Semi-Supervised Multiclass Classification with Novelty Detection Using Support Vector Machines and Linear Discriminant Analysis

Abstract

Semi-supervised multi-class classification with novelty detection consists of one tool that can accurately define what class an instance belongs to from a set group of known classes while simultaneously detecting instances that do not belong to any of the classes. This field of machine learning has been studied for a decade or more, with many different algorithms and solutions tested. In this thesis, an algorithm built using One-Class Support Vector Machines (OCSVM) and Linear Discriminant Analysis (LDA) will be explored and demonstrated on data from simulated missile trajectories. Not only is this algorithm novel to the aerospace industry, but also to the computer science and machine learning industries as well. Its strengths and limitations will be explored, as well as techniques to increase accuracy and ideas for future work and other uses for this tool.

The data used is produced by the Auburn University Solid Rocket Code (AUSRC), a validated code which simulates the flight of a missile given its design parameters. The output data from the AUSRC is preprocessed using common techniques such as standardization, to eliminate the influence of units of measurement, and principal component analysis (PCA) as a method of data reduction. The data is then fed into an iterative OCSVM, during which necessary data is recorded to extract any outlier points. An objective threshold is used to differentiate between instances that are outliers of a known clean class and instances that are true novelties from an unknown class. The instances deemed 'true' novelties by the threshold are added to the training data to fit the LDA to. The data is then run through the LDA, which provides a higher classification accuracy than the OCSVM, cleaning up inter-class misclassifications as well as tracking the outliers back to their known class. Since the LDA was trained on the 'true' novelty class data, it acts as a novelty detector by extracting any other points the OCSVM missed.

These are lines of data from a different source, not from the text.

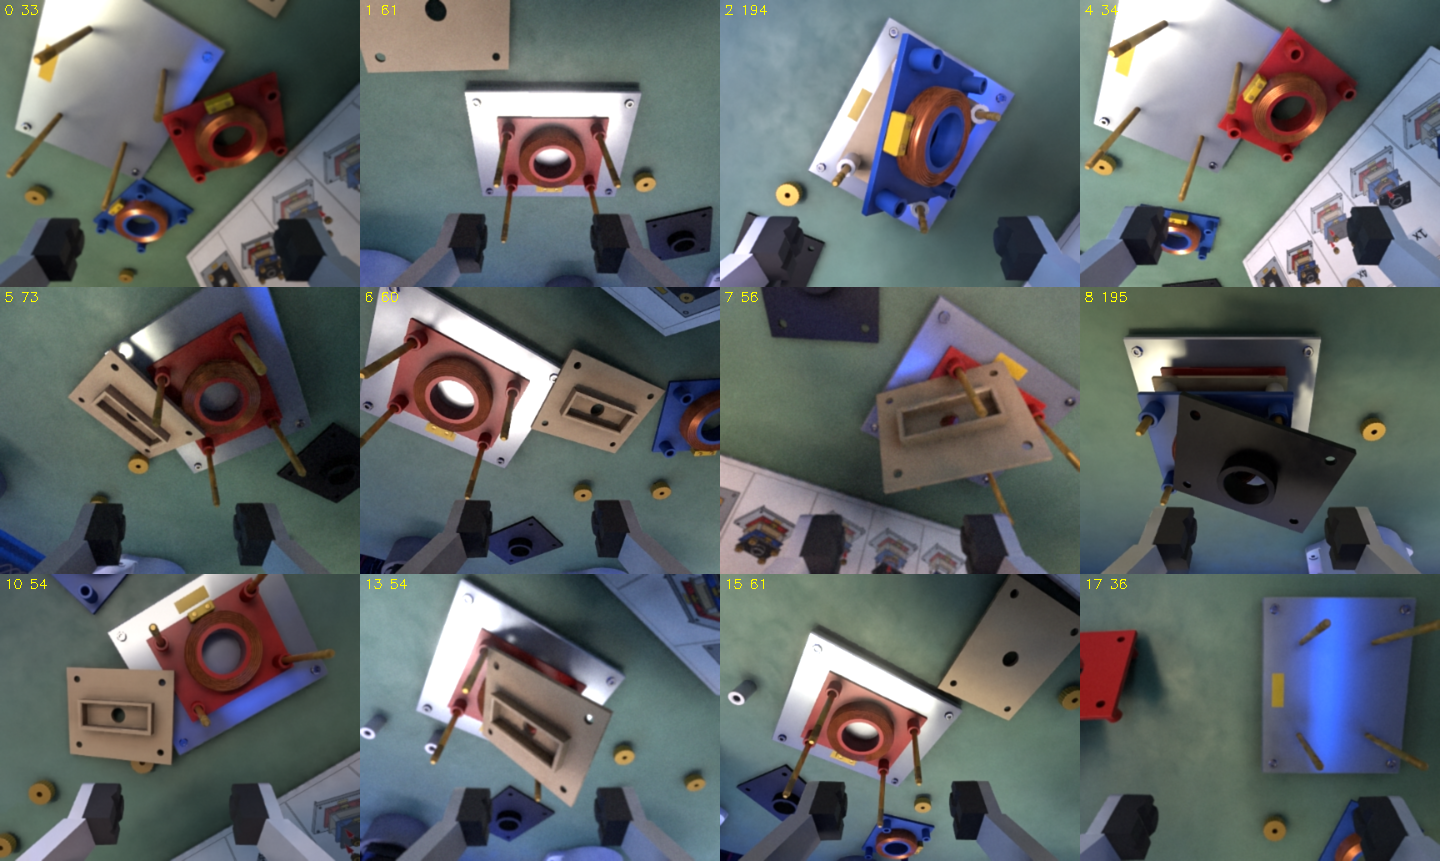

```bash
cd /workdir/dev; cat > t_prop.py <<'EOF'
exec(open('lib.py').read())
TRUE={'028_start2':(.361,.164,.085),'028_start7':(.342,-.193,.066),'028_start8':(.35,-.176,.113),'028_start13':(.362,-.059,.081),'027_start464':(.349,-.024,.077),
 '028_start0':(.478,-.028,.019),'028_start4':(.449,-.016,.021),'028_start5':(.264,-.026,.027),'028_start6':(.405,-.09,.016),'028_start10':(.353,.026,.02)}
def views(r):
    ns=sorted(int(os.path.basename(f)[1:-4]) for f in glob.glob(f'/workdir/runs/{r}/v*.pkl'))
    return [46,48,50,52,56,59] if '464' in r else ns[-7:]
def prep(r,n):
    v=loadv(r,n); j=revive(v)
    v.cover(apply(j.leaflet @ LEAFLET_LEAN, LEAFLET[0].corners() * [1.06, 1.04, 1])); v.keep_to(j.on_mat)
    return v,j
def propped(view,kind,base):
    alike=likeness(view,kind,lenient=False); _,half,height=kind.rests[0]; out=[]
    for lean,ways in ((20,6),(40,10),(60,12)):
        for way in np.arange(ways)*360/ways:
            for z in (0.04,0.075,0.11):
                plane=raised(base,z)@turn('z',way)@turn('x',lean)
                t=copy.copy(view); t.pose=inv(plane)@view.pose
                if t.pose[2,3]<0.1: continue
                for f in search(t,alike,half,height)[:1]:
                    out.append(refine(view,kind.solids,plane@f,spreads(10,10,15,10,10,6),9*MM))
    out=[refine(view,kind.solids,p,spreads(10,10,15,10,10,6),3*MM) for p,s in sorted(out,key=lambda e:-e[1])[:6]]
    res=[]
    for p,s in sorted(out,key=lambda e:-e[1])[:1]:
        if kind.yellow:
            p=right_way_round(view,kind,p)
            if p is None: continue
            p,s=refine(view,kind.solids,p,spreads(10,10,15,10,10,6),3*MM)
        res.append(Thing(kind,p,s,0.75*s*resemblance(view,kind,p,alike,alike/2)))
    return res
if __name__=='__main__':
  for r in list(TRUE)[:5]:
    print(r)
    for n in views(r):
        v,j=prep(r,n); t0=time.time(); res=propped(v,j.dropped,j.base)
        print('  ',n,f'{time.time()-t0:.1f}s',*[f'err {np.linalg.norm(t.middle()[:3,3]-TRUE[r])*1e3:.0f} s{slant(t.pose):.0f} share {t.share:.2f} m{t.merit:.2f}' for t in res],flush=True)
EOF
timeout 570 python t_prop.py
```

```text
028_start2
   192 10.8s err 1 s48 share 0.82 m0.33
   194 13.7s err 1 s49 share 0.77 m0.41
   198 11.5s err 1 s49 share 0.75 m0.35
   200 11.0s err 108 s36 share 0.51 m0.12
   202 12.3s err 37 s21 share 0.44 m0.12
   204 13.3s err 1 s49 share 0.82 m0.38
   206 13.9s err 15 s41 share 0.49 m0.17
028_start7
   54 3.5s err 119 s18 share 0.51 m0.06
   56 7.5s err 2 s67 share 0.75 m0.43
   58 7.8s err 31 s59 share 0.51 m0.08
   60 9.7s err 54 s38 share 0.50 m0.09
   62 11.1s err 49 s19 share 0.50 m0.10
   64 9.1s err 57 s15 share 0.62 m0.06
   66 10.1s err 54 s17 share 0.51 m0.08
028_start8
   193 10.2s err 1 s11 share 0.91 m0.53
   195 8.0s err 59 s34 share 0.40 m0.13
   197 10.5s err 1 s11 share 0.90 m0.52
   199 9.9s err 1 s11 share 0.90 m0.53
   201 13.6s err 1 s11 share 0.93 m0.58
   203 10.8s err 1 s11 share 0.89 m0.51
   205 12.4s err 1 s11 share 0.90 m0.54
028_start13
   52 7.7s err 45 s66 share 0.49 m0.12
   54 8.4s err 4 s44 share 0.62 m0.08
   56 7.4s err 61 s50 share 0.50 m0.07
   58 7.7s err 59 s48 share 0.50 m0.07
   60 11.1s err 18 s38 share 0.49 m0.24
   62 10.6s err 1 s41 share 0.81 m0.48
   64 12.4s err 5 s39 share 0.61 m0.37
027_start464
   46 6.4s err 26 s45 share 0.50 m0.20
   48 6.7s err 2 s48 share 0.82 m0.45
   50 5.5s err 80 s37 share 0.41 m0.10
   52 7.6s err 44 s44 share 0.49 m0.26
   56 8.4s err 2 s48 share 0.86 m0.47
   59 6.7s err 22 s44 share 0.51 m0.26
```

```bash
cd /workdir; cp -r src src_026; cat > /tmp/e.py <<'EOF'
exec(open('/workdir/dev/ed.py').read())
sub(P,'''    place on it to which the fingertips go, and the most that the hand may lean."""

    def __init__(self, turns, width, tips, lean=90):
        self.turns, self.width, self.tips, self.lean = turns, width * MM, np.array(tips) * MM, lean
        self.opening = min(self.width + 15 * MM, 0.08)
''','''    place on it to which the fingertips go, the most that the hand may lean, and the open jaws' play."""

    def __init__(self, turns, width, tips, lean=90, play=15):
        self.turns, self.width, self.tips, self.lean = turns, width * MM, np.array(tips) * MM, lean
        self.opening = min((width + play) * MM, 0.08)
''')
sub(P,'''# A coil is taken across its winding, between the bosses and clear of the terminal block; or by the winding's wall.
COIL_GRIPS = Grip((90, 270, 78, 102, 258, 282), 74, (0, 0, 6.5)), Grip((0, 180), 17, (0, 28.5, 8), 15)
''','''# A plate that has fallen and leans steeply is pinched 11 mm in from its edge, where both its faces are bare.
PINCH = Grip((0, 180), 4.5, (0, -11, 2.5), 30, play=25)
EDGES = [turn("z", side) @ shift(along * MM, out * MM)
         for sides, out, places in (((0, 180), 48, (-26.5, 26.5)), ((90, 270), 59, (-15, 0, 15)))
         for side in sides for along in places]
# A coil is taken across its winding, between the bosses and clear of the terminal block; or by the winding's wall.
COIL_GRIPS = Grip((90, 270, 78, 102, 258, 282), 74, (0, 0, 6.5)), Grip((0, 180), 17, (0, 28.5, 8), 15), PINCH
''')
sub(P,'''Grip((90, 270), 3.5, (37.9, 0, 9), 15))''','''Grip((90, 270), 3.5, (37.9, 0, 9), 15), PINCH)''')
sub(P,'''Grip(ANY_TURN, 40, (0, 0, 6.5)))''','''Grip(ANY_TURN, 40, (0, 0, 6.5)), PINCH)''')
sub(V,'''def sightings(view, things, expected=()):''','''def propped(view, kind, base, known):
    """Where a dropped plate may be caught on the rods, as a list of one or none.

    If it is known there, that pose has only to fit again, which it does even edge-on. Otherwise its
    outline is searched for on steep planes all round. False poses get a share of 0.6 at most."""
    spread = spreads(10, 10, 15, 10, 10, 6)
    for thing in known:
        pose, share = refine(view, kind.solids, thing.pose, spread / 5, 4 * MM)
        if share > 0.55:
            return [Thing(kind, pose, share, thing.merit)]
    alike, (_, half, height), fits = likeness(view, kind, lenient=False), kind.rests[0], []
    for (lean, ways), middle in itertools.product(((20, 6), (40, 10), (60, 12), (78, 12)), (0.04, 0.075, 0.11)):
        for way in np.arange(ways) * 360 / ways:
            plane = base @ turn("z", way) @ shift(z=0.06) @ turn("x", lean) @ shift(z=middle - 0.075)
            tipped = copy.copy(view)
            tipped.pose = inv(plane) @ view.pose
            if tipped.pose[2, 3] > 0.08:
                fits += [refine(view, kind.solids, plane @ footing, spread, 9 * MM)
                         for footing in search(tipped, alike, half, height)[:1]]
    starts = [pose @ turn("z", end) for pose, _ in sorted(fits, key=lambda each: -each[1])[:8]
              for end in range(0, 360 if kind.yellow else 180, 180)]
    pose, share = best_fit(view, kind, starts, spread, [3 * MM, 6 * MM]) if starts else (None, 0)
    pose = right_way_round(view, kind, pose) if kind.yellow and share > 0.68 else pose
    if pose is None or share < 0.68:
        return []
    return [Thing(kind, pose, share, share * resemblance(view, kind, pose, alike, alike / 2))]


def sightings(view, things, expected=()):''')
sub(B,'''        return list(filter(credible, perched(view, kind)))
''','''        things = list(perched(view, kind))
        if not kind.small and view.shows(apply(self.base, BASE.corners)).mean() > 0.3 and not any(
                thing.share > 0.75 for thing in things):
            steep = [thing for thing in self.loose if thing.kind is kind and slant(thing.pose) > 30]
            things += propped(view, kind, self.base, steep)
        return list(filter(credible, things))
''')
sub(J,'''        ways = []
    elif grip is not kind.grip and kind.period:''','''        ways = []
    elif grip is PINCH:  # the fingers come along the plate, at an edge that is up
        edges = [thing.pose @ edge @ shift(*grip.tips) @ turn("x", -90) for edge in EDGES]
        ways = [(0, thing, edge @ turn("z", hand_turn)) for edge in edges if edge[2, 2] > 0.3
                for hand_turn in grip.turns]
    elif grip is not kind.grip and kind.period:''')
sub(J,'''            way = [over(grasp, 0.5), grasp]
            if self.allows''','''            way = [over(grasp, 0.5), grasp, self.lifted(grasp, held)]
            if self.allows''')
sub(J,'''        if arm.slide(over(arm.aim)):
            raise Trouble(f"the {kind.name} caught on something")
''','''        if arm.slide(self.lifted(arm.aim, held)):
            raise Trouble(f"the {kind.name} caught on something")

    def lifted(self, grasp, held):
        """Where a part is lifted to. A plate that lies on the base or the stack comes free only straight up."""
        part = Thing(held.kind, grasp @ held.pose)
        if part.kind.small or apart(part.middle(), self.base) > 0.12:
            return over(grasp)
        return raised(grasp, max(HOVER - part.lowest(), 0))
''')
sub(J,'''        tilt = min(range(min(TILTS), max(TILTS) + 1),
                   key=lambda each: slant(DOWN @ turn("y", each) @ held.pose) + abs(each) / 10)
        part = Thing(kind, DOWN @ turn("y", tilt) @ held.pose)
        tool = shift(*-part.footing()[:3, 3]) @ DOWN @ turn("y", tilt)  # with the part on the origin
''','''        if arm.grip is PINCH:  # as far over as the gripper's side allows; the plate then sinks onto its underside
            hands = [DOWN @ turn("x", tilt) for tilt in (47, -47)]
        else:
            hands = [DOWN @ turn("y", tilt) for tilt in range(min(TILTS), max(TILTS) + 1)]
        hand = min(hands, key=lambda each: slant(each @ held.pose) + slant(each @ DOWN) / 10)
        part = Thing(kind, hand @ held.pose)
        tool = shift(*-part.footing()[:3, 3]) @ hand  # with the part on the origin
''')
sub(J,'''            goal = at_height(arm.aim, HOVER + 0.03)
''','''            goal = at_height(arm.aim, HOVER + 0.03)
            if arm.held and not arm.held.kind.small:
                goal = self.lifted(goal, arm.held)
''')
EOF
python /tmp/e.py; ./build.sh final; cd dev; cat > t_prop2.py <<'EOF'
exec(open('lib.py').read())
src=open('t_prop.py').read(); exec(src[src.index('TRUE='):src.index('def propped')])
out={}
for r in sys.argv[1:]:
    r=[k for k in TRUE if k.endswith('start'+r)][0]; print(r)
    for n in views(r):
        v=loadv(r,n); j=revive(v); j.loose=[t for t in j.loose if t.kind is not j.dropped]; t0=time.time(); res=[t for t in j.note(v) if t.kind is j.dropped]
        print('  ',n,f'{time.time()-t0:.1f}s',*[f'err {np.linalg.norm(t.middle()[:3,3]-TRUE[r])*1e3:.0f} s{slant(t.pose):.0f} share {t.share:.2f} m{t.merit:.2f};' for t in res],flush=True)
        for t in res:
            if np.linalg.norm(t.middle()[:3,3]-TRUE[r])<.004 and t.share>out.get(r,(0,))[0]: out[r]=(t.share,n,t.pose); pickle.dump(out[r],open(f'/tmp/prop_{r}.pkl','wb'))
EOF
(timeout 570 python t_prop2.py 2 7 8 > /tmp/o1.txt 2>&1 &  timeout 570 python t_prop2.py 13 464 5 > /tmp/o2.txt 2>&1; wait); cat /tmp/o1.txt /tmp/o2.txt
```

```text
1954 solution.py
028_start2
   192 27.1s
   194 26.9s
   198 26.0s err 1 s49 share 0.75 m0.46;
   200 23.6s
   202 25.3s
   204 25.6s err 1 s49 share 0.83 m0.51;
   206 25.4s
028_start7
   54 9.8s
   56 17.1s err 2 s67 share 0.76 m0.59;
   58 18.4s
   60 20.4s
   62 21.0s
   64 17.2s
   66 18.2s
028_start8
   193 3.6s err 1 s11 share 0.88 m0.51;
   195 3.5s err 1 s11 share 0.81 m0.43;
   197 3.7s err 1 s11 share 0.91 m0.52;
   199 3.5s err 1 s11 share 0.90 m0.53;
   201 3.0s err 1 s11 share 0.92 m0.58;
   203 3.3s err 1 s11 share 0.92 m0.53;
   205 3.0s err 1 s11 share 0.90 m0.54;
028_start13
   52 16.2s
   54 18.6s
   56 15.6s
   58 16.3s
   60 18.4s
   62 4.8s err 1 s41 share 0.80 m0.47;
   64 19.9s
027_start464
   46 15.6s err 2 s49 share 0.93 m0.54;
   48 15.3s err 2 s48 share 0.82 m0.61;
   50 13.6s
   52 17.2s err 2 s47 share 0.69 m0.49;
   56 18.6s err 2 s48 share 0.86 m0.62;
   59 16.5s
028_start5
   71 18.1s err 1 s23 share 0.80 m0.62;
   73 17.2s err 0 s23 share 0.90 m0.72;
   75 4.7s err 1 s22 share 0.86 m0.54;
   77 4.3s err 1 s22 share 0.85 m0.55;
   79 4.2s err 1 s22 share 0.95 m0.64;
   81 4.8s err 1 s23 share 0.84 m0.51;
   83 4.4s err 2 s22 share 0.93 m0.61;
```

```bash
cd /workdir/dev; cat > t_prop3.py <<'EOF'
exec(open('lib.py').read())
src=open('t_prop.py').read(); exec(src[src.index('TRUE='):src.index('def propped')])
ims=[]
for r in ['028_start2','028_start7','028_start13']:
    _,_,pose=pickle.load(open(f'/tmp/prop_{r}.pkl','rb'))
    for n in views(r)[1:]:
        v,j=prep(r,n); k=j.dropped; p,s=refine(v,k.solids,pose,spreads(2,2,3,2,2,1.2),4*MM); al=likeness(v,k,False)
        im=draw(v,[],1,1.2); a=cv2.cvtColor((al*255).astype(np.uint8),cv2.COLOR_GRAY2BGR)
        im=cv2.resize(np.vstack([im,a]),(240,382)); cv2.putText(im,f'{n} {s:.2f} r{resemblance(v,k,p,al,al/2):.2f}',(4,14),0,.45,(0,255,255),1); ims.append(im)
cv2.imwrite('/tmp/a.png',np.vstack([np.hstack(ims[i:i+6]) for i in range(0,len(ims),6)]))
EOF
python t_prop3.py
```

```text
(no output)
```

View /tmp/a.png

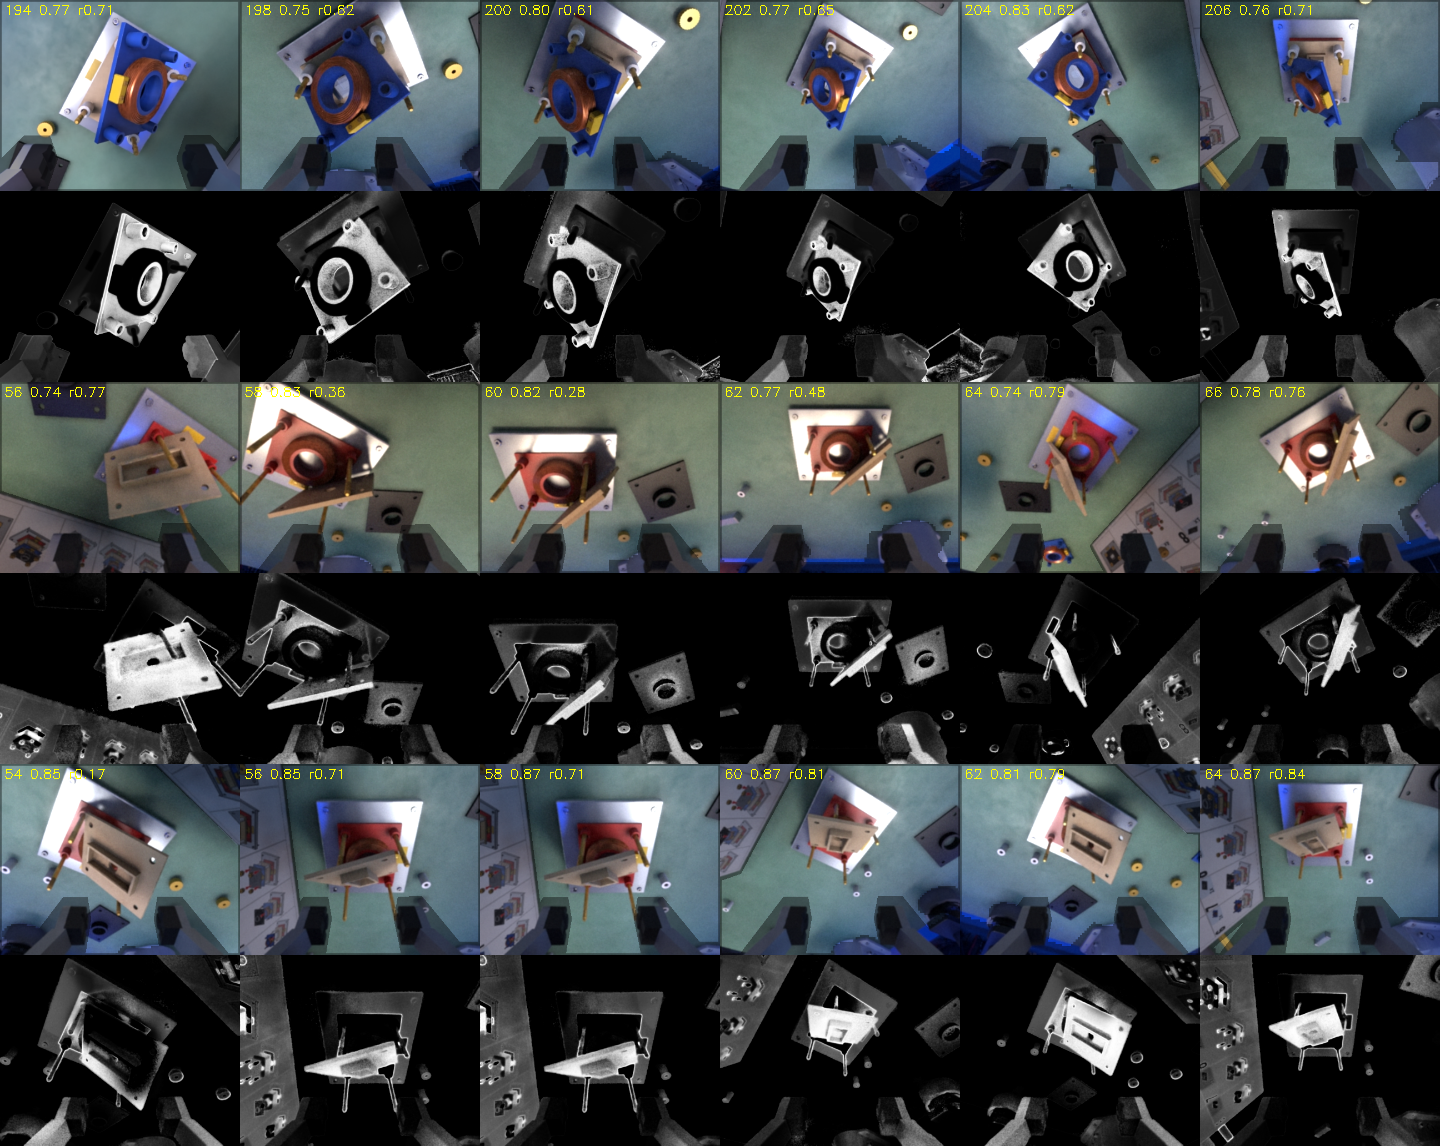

This method works accurately (>90\% overall accuracy) on simulated missile trajectories across 3 different data sets and robustness tests. The data set features used are comprised of performance parameters, trajectory data, or derived features. The tests comprise of reduced time frames and random missing data. The OCSVM provides high accuracy novelty detection while the LDA provides high accuracy classification, exploiting the strengths of each machine learning algorithm. Further work should be done to improve the hybrid method and to investigate ways to eliminate the LDA's underlying assumption of the data set to have a multivariate Gaussian distribution.